After voting last week to close one school and reorganize others, the Jackson Public Schools district is trying to explain the rationale for its decision.

"The administration won't just sit up and plan things to aggravate people," interim Superintendent Jayne Sargent said at a community meeting last night. "We're trying to think of what is the best for the students we serve, and that's the way that we started to have this conversation--what would be best for all of our children?"

Sargent spoke at Chastain Middle School, where JPS held one of several community meetings to address the rezoning plan. Under the plan, which will go into effect for the next school year, Academic and Performing Arts Complex students from Chastain will move to what is now Bailey Magnet High School, along with APAC students from Peeples and Powell middle schools.
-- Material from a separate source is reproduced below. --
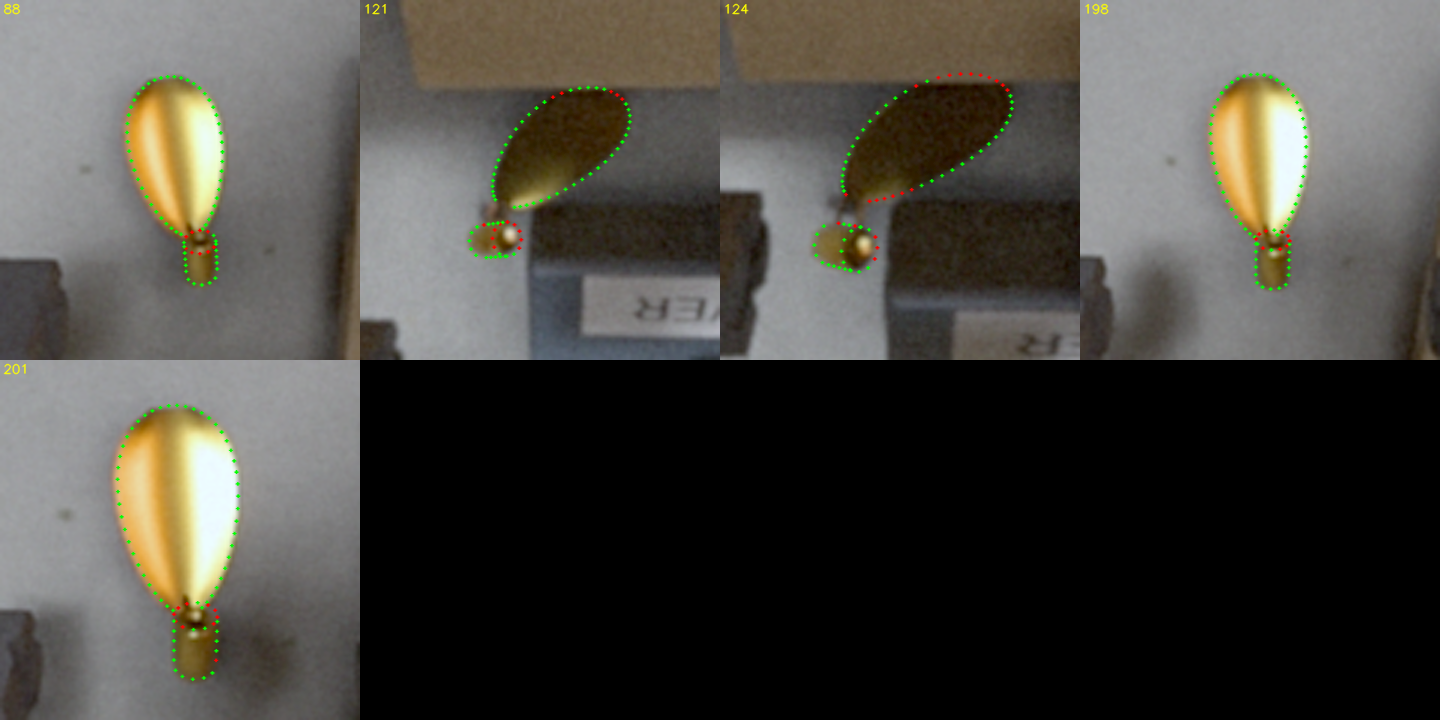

The district has presented the rezoning plan as a way to account for population shifts around the city, as well as a way to make special programs, such as APAC, more efficient by consolidating them. Sargent said that each year the district loses teachers and staff who retire or leave for different reasons. Under the rezoning plan, the district can reorganize in such a way that it does not have to replace some of those staff members who leave.

The plan should help the district avoid "economic crisis," Sargent said, without firing teachers.

"We were trying to be good stewards (of taxpayer dollars)," she said. "We were not just dreaming of ways to see that children were not served well. Contrary to that thought, we were trying to dream of ways that students would be served very well."

At a school-board meeting Tuesday night, the district's administration and board members faced a standing-room-only crowd of angry parents and students who asked the board to reconsider its decision.

Board member Otha Burton asked Sargent to better explain the district's rationale for the rezoning in community meetings like the one last night, but did not back down from the plan itself.

"At the end of the day, all things considered, the decision has been made," he said.

A schedule of community meetings is on the district's website. The district will also post revised zone maps, beginning with those for Bailey Magnet High School.